The Dry Garden: A tip of the hat to a quiet force of nature named Lili Singer

January 28, 2011 |  8:00 am

Lili-Singer-Theodore-Payne

On March 5, what has amounted to a year-long birthday party will conclude with a gala at Descanso Gardens. Everyone with $75 and a love of native plants is welcome to attend a shindig marking the 50th year of the Theodore Payne Foundation for Wildflowers & Native Plants.

Celebrating the stoic glory of our native flora is a great cause, but this isn't just about the birthday of an organization affectionately called Teddy Payne by KPCC radio host John Rabe. It's not even about the English seedsman for whom the foundation is named. It's about the foundation's special projects coordinator, the homegrown horticulturist Lili Singer, who turns 61 on Saturday and whose nearly four decades of garden teaching in Southern California has much to do with the rise of not only the Theodore Payne Foundation, but also the Los Angeles County Arboretum & Botanic Garden, the Southern California Horticultural Society, the city of Santa Monica's sustainable landscape program and many independent nurseries and private gardens.

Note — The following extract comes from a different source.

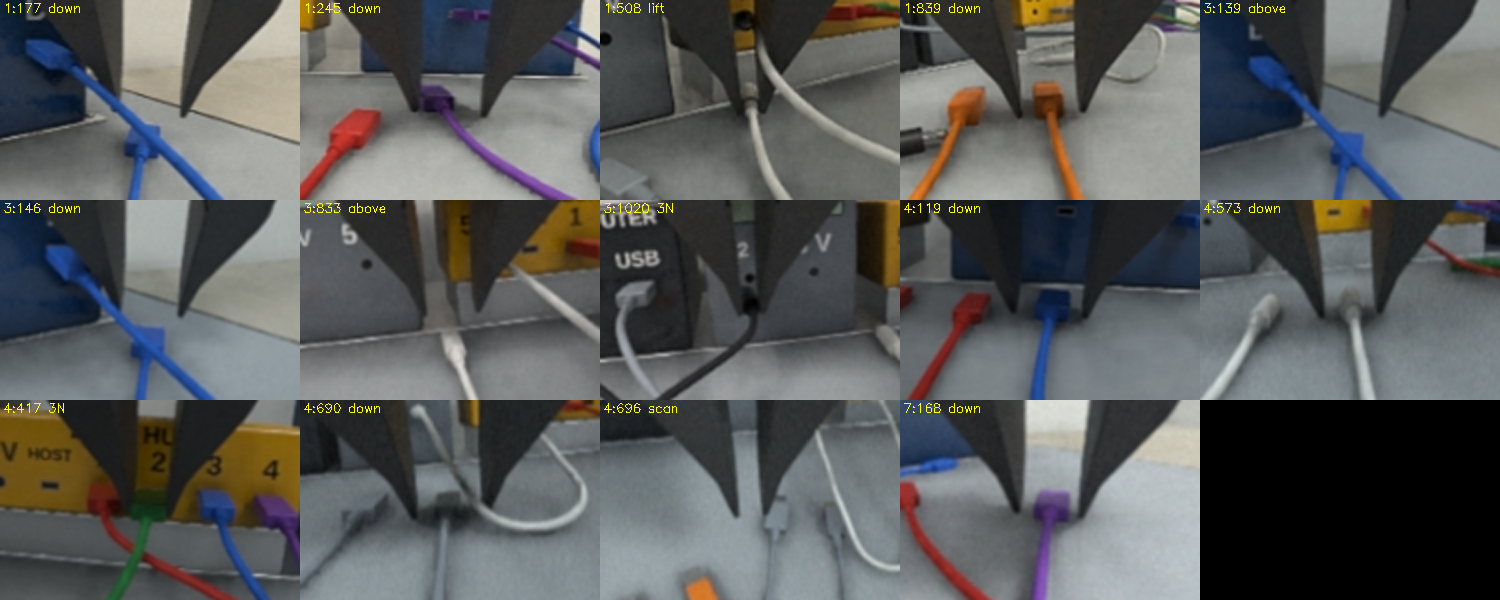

Singer has done so much on so many fronts that she has more hats than a Stetson salesman, all western. Some will remember her as a 23-year-old who joined her father's Northridge succulent nursery, Singers’ Growing Things, in the early 1970s, or from the now-gone Merrihews nursery in Santa Monica, where she and a customer started the Southern California Gardener, a newsletter that ran from 1991 to 1999. It had thousands of subscribers and earned her a cabinet full of Quill and Trowel Awards.

For many it wasn't the newsletter that made Singer a familiar name but "The Garden Show," public radio broadcasts on KCRW between 1982 and 1996. That Friday program's heyday ended with the death of her father. At its most popular, Singer would simply chat live with gardeners. "It was live call-in, no producer, no computers," she said recently. "Sometimes I brought a Sunset book in, but it took too long to look things up so I did it all out my head."

She is so good at answering questions out of her head that when the city of Los Angeles launched its watering restrictions years ago and Angelenos were up at arms, insisting that their plants would die, public radio station KPCC asked Singer to field live calls alongside then-water chief H. David Nahai. Burbank and Pasadena water companies have since hired her to speak to their customers.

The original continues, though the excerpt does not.